The article points out SAA “is begging government for billons of rands to remain a going concern.” Last year, government gave SAA R10bn bailout. This year, the new CEO has asked for around R5bn. R9.2bn in debt is due to be repaid in 2019.

The authors, Ray Ndlovu cite some interesting facts:

  • SAA services 25 routes
  • Zimbabwe is SAA’s most lucrative route (ten flights daily into Zimbabwe, 370 000 passengers annually)
  • Most lucrative routes for SAA, Johannesburg-Lusaka, Johannesburg-London, Johannesburg-Maputo, Johannesburg-Windhoek
  • Unprofitable routes cost SAA around R350 million per month
  • If SAA were to fold, there would be a loss of 10 000 jobs
  • Without a strong SAA presence on the continent, “the shine could come off Johannesburg.”

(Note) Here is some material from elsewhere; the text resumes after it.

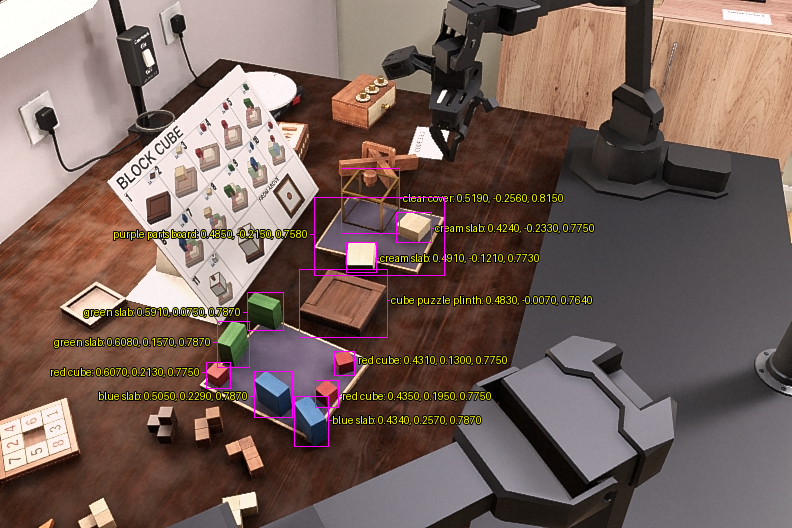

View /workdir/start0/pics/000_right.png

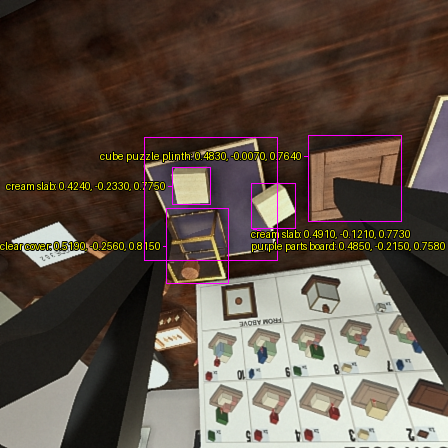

It is important to add the following facts:

  • During the 2016/2017 financial year, SA made a loss of R5.6bn
  • SAA has run at a loss for the past seven years
  • 2014 figures indicate that it cost SAA R1,218,344 to keep each job

I have always admired Warren Buffett. He is ranked the world’s 3rd wealthiest individual in 2018 ($91.3bn). His credentials confirm that there is merit in what he says. In 2008 he wrote the following to Berkshire Hathaway shareholders: “The worst sort of business is one that grows rapidly, requires significant capital to engender the growth, and then earns little of no money. Think airlines. Here a durable competitive advantage has proven elusive since the days of the Wright Brothers. Indeed, if a farsighted capitalist had been present at Kitty Hawk, he would have done his successors a huge favour by shooting Orville down.”

Taxpayers will agree that SAA has proved a bottomless pit. Should our leaders shut down the airline and allocate the funding elsewhere? Should government privatise the airline? Is it a bridge too far to hope that SAA could be turned around and operate as a profitable business? Can we learn from the USA, or from Buffett? Should we?